Table 2 Use of erythropoiesis-stimulating agents among patients undergoing hemodialysis

Switching ESAs from EPO to DPO can resolve transfusion dependency in patients with MDS, as in the present case. In a comparison of the CERA dose before and after switching to DPO, the CERA-equivalent dose of EPO (250 μg of CERA = 52,000 IU of EPO) was lower than the DPO-equivalent dose of EPO (240 μg of DPO = 60,000 IU of EPO) [22]. With respect to the mechanism of action of ESAs, there are some differences between EPO and DPO. For example, although DPO exhibits the same mechanism of action as EPO [23], DPO has a threefold longer circulating half-life and is more potent in vivo than EPO [24]. This longer circulating half-life provides the benefit of DPO via preventing apoptosis and sustaining erythroid differentiation of erythroid precursors [25,26,27] as well as inducing globin gene expression and specifically promoting late erythroid differentiation in cooperation with GATA-1 [28]. Similar differences may also exist between DPO and CERA because CERA has a considerably longer half-life (139 h) than DPO (21 h) [29]. Because these differences do not depend on hemodialysis, switching ESAs from EPO to DPO can be expected to be effective in patients who are not undergoing hemodialysis.

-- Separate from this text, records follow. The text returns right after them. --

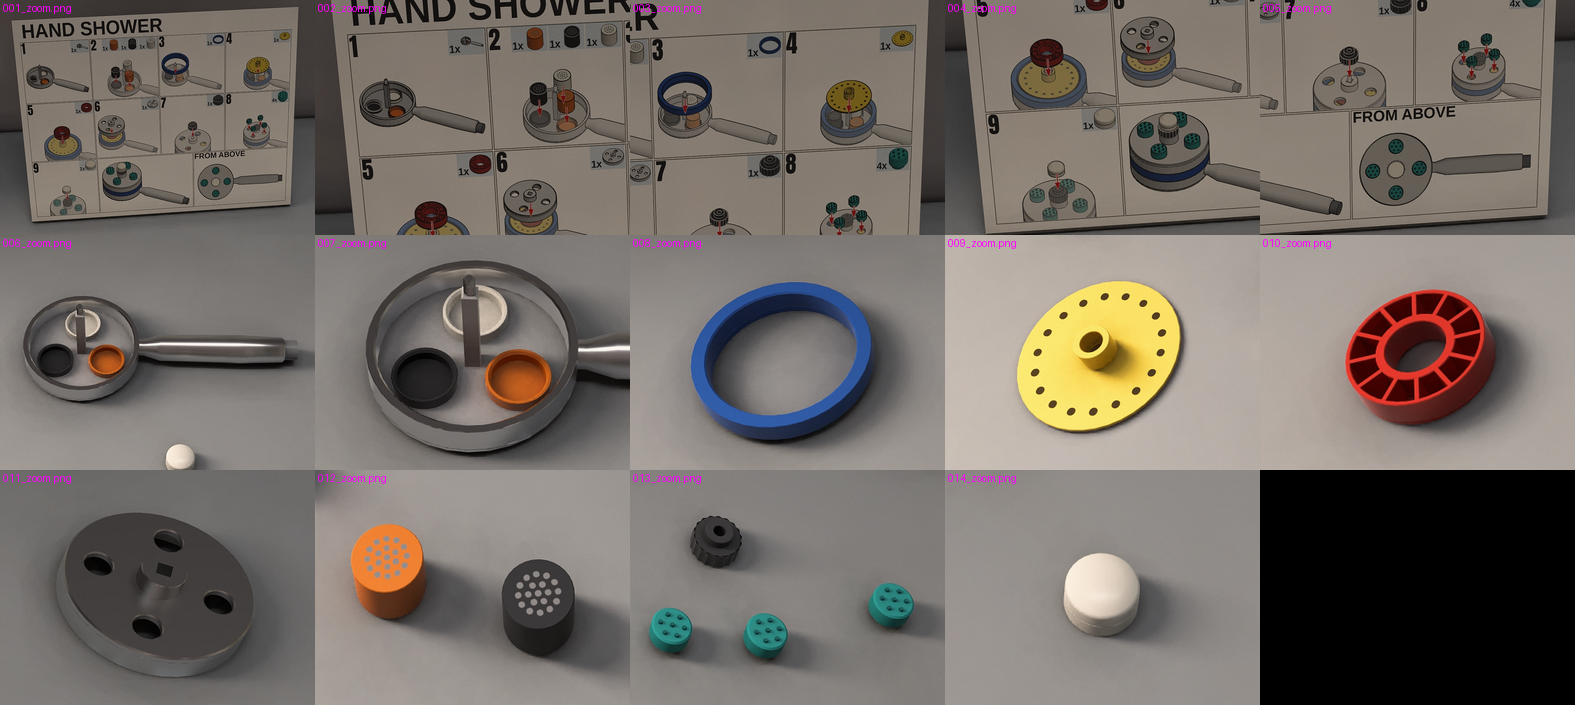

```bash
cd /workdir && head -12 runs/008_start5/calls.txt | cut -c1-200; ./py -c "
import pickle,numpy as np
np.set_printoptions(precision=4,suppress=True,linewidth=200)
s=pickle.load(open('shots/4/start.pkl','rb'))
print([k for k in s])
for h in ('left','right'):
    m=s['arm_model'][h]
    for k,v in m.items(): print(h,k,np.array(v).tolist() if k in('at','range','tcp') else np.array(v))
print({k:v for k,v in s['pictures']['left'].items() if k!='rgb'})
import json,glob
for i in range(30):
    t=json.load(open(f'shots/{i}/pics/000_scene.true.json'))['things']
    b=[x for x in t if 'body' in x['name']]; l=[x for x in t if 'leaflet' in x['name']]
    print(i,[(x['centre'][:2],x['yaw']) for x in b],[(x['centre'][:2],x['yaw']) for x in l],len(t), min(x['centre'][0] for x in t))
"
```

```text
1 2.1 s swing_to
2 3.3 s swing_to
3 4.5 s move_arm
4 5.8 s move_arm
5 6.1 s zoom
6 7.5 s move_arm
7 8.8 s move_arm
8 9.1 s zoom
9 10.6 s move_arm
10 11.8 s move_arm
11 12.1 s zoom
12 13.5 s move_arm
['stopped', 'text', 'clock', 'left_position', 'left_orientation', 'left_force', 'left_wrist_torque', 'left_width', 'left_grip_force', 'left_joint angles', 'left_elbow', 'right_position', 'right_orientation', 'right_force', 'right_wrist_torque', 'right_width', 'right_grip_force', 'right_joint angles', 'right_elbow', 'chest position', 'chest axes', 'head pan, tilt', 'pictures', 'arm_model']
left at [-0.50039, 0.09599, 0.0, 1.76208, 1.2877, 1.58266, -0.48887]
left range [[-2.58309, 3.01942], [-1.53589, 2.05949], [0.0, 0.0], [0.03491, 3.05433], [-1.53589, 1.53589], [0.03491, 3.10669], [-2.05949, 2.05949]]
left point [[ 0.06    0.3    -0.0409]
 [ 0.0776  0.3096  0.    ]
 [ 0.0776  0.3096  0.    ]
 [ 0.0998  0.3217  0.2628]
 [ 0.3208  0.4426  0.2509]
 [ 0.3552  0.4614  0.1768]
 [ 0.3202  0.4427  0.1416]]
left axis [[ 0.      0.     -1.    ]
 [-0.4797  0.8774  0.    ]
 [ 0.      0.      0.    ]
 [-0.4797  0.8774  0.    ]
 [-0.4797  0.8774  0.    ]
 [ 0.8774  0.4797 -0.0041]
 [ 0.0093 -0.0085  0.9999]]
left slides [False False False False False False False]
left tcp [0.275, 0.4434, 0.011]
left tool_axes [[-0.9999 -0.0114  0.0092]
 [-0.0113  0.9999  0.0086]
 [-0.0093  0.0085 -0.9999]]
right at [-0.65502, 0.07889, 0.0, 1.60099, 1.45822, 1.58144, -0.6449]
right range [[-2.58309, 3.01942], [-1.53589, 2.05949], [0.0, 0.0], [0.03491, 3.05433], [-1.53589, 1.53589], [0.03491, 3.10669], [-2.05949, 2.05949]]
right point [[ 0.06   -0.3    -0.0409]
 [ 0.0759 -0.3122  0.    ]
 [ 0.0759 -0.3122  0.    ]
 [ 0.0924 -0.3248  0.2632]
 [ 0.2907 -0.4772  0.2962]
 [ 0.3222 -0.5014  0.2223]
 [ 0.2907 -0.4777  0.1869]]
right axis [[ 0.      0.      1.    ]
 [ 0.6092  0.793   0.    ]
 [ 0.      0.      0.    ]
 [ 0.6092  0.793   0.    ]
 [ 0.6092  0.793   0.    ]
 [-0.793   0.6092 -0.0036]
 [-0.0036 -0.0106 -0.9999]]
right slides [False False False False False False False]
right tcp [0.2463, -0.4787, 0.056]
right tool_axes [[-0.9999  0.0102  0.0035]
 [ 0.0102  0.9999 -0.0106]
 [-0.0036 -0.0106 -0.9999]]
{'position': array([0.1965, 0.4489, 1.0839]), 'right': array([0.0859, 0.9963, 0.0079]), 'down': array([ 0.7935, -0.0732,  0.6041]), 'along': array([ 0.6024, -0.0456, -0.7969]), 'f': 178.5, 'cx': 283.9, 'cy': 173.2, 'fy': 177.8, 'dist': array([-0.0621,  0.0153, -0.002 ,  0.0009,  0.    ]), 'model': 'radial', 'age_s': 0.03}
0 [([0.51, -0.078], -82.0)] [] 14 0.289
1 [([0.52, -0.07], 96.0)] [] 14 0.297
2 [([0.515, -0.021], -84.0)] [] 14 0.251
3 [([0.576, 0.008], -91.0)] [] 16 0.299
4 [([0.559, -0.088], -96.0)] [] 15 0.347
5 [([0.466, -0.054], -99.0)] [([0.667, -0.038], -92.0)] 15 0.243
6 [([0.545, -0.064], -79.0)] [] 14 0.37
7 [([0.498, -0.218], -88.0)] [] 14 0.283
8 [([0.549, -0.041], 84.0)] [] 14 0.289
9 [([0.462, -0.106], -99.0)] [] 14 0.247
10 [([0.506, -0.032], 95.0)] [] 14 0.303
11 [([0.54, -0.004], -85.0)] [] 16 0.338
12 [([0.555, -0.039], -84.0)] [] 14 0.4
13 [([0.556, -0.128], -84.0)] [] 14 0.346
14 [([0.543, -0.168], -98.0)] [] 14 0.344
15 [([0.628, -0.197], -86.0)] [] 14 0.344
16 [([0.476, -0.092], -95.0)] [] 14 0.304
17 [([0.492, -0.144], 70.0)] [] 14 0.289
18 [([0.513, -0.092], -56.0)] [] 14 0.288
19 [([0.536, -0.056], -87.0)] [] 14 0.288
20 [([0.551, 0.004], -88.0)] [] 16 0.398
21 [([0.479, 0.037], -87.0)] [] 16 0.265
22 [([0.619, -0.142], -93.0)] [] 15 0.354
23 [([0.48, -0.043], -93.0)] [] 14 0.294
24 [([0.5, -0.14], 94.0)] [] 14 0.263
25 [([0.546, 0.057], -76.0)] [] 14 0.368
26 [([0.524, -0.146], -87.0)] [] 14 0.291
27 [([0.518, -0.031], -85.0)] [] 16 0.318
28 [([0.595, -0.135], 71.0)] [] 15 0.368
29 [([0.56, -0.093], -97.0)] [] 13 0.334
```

Although switching to DPO from CERA has been reported in a case of pure red cell aplasia in a hemodialysis patient [30], switching to CERA from DPO has not been documented. However, the possibility of switching to CERA, which is associated with a very low rate of adverse events [31], can be considered among patients who develop a loss of response to DPO. This is a unique aspect of this case compared with previous reports in the literature. Although DPO is the first-choice supportive therapy in patients with MDS [32], we consider CERA to be the second-choice therapy before lenalidomide. Several studies have shown overall response rates ranging from 25 to 35% with an expected duration of response of 12 to 18 months [33,34,35]. The combination of lenalidomide and EPO significantly improves the erythroid response over lenalidomide alone in patients with lower-risk non-del5q MDS with ESA-resistant anemia [36]. In one study, however, grade 3/4 adverse events such as neutropenia (30%) and thrombocytopenia (25%) were common among patients using lenalidomide [37].

Conclusions

In patients with low-risk MDS who have stopped responding to DPO for anemia, switching to CERA might help to avoid transfusion; however, the accumulation of more experience and knowledge of the use of CERA in patients with MDS is necessary. We hope that physicians who read this report will consider CERA as an alternative treatment option for anemia caused by MDS and that they will report case series involving CERA as the second option for treatment of MDS-induced anemia.